Après un démarrage en trombe, avec une hausse de 0,7% du Produit intérieur brut (PIB), l'activité économique a connu un véritable trou d'air entre avril et juin, dont l'ampleur n'avait pas été anticipée, ni par le gouvernement ni par les analystes: dans sa dernière estimation publiée fin septembre, l'Insee a annoncé que le PIB avait baissé de 0,1% sur cette période. Le premier recul enregistré depuis l'hiver 2013.
Pour le troisième trimestre, l'institut statistique prévoit désormais une hausse de 0,2% du PIB, suivie au quatrième trimestre d'une progression de 0,4%, ce qui mènerait à une croissance de 1,3% sur l'ensemble de l'année.
Un chiffre inférieur à ce qui était prévu à l'origine par l'Insee, soit 1,6%. Mais aussi inférieur au pronostic officiel du gouvernement, fixé à 1,5%.
Après l'annonce des dernières prévisions de l'Insee, le ministre de l'Economie et des Finances Michel Sapin avait toutefois laissé entendre que la croissance pourrait ne pas atteindre l'objectif gouvernemental, en déclarant qu'elle serait "aux alentours de 1,5%".
Pour le troisième trimestre, les prévisions des analystes convergent peu ou prou avec celles de l'Insee.
"Nous faisons l'hypothèse d'un rebond après le creux du deuxième trimestre, mais qui serait modéré", déclare à l'AFP Axelle Lacan, économiste chez Coe-Rexecode, qui prévoit une progression de 0,3% du PIB entre juillet et septembre.
Le deuxième trimestre avait pâti de plusieurs facteurs temporaires, dont l'annonce très tardive de la prolongation de la mesure de suramortissement fiscal sur l'investissement productif: anticipant un arrêt de la mesure, les chefs d'entreprises y avaient eu massivement recours au début de l'année, ce qui s'était traduit par une nette décélération ensuite.
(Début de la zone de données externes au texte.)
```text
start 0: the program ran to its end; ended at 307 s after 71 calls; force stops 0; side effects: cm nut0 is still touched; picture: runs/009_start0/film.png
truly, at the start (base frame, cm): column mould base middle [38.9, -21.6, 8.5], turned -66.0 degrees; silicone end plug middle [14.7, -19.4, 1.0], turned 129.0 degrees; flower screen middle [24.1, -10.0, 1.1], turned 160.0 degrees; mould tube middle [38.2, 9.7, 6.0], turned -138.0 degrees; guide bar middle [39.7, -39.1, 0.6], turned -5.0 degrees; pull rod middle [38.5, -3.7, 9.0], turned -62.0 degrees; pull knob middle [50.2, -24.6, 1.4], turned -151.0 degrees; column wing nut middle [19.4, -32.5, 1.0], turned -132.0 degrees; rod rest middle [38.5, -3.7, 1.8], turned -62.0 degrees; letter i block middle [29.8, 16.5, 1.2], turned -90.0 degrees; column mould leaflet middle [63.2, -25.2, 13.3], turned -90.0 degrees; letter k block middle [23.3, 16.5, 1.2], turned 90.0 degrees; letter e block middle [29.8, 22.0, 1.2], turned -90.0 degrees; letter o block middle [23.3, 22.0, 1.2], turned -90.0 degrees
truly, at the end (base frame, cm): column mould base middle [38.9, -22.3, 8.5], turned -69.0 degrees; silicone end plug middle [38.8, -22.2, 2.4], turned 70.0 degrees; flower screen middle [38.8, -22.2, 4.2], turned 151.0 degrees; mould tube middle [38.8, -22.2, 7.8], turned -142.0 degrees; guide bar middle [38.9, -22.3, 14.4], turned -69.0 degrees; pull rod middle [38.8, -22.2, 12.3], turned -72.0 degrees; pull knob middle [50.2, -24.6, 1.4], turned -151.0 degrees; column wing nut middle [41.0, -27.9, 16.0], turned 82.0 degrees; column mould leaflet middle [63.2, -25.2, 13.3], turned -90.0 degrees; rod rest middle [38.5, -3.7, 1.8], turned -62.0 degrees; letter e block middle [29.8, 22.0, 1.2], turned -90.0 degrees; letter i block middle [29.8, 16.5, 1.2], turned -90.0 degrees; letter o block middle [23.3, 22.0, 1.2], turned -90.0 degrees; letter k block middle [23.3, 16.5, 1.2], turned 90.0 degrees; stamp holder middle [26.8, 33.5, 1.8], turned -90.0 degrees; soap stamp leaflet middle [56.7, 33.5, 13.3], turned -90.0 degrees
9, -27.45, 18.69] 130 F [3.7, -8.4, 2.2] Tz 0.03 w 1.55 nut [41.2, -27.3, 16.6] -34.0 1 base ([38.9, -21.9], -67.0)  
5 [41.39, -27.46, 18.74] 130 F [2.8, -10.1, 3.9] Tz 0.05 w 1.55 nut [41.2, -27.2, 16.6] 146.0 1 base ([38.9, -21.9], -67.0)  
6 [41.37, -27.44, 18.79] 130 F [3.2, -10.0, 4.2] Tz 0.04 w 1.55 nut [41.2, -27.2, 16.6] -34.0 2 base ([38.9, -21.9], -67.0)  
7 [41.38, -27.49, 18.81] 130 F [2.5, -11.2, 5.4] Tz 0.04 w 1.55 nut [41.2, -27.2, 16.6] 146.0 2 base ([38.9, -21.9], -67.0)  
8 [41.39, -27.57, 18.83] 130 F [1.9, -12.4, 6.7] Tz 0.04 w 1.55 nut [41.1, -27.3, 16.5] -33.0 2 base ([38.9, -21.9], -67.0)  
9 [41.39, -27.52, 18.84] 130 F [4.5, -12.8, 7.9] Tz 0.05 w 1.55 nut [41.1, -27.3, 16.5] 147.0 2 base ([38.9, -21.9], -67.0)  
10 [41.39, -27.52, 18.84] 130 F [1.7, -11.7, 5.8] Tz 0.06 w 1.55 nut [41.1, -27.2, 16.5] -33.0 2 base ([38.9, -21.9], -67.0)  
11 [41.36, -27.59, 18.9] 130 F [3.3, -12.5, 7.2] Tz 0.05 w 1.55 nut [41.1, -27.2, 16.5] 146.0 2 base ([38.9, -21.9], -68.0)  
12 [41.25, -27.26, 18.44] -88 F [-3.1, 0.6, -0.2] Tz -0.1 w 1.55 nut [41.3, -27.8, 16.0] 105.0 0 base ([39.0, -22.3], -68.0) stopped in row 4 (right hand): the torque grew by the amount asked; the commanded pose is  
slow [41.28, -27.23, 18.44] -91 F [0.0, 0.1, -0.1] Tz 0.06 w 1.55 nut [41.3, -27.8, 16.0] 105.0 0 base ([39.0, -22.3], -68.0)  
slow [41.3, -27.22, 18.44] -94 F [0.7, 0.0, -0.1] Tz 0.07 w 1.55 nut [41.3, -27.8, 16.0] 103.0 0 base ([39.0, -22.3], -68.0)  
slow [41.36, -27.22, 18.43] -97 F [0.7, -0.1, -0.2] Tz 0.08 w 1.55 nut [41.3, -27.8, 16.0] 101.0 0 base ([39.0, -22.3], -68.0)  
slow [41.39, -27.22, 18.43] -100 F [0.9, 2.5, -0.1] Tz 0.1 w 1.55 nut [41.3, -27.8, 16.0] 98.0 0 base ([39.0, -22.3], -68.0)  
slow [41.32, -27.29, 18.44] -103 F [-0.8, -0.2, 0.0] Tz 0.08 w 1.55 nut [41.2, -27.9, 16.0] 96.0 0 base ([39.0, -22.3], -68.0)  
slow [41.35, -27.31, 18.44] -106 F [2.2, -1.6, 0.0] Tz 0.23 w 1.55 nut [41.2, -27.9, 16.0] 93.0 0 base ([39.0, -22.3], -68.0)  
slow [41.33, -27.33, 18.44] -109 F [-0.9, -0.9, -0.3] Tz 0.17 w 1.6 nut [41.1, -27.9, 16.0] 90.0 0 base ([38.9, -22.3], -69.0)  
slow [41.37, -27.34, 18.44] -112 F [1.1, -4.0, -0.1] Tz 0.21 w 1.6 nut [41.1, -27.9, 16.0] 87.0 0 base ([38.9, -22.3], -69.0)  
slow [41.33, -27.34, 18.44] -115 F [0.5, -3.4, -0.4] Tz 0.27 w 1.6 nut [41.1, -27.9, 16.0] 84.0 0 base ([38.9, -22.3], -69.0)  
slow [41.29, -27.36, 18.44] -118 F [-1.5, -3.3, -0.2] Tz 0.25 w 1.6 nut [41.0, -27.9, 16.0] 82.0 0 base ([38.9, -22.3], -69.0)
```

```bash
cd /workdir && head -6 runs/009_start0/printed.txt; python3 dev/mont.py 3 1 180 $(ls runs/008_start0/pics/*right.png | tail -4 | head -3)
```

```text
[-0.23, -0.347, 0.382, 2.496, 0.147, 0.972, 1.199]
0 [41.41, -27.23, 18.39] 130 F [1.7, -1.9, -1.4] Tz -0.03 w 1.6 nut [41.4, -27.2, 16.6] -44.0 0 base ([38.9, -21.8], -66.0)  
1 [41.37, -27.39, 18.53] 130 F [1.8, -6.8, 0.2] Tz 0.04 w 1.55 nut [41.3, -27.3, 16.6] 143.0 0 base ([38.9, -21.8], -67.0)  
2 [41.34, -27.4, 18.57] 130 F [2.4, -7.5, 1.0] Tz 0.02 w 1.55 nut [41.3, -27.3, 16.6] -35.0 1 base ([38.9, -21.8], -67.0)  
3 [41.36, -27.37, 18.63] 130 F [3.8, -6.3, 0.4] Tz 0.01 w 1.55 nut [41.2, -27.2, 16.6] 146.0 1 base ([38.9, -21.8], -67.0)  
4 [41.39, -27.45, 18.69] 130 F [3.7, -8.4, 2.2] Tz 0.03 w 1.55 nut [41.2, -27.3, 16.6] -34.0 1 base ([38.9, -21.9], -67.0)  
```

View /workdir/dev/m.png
De fait, "on s'attend à du mieux du côté de l'investissement productif", indique Axelle Lacan. Par ailleurs, "il y a eu d'autres éléments favorables: les taux d'utilisation des capacités de production se sont redressés", souligne-t-elle.
Du côté des ménages, un "léger mieux" devrait aussi être observé en ce qui concerne la consommation en biens, prédit l'économiste.
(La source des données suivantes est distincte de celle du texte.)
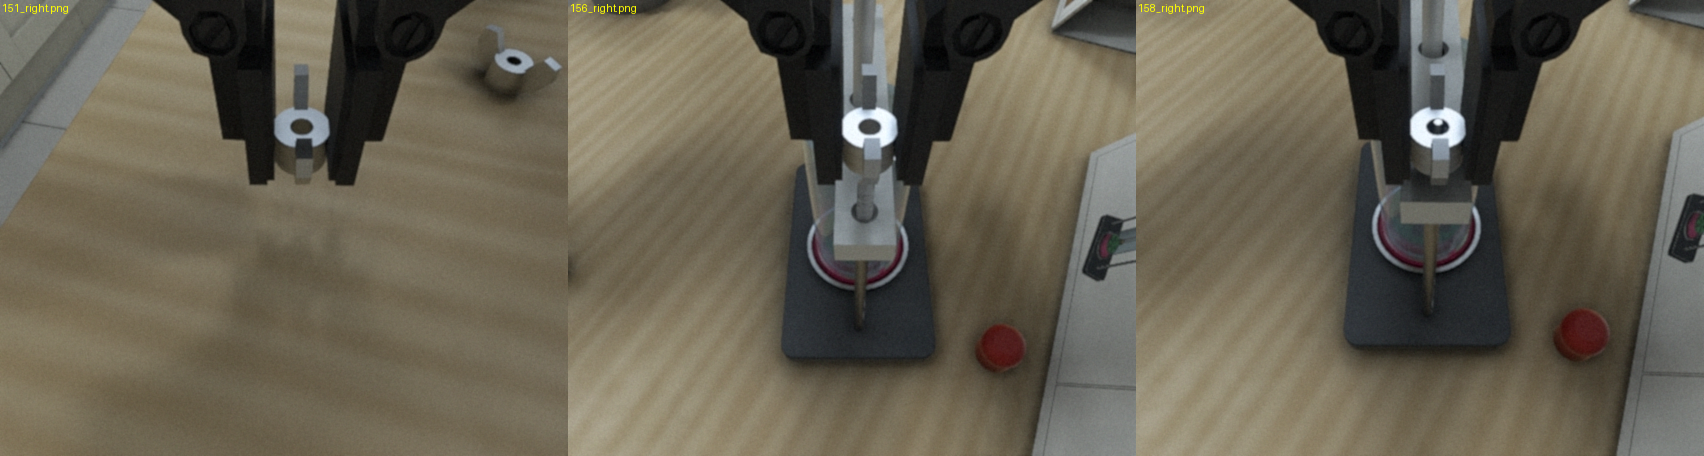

Mais alors que la consommation des ménages a vraiment été "le moteur de la croissance française ces dernières années", il semblerait qu'elle ait perdu "un peu de puissance", observe-t-elle.
- "Croissance molle" -
"Ca devrait aller en s'accentuant, compte tenu de nos prévisions de remontée graduelle des prix du pétrole, avec l'effet défavorable que ça a sur le pouvoir d'achat", prévient-elle.
Pour Eric Heyer, de l'Observatoire français des conjonctures économiques (OFCE), la France reste depuis près de deux ans sur le même rythme de croissance. "Globalement, la croissance se situe autour de 0,3-0,4% en moyenne par trimestre", déclare-t-il à l'AFP.
"On est dans un rythme normal", poursuit-il. Mais dans le contexte post-crise économique, il faudrait être "au-dessus du rythme normal pour que la conjoncture résorbe une partie des déséquilibres provoqués par la crise", explique-t-il. De fait, avec de tels chiffres, aussi bien le chômage que le déficit se réduisent très faiblement.
Petite lueur d'espoir toutefois: le chômage a connu une baisse historique en septembre, de 1,9%. Et le moral des ménages s'est légèrement redressé en octobre.
"On est sur une croissance qui reste très, très molle", estime aussi Christopher Dembik, chef des études macroéconomiques de Saxo Bank.
"Il y a un contexte global qui est défavorable, surtout dans le secteur de l'hôtellerie et de la restauration", note-t-il. Le troisième trimestre avait démarré avec l'attentat de Nice qui a ébranlé le secteur.
"Les entreprises ont une attitude très attentiste qui est plus liée au contexte économique global et aux attentats qu'à la perspective des élections et de l'instabilité fiscale qui pourrait s'ensuivre", indique-t-il.
Quand bien même l'Hexagone enregistrerait une croissance de 1,3% ou même un peu plus sur l'ensemble de 2016, "cela sera très négatif si on ose comparer à l'Allemagne", estime l'économiste, se référant aux bons indicateurs de climat des affaires parus outre-Rhin.
"On va de nouveau avoir ce décalage français-allemand qui devrait être assez important cette année", déplore-t-il.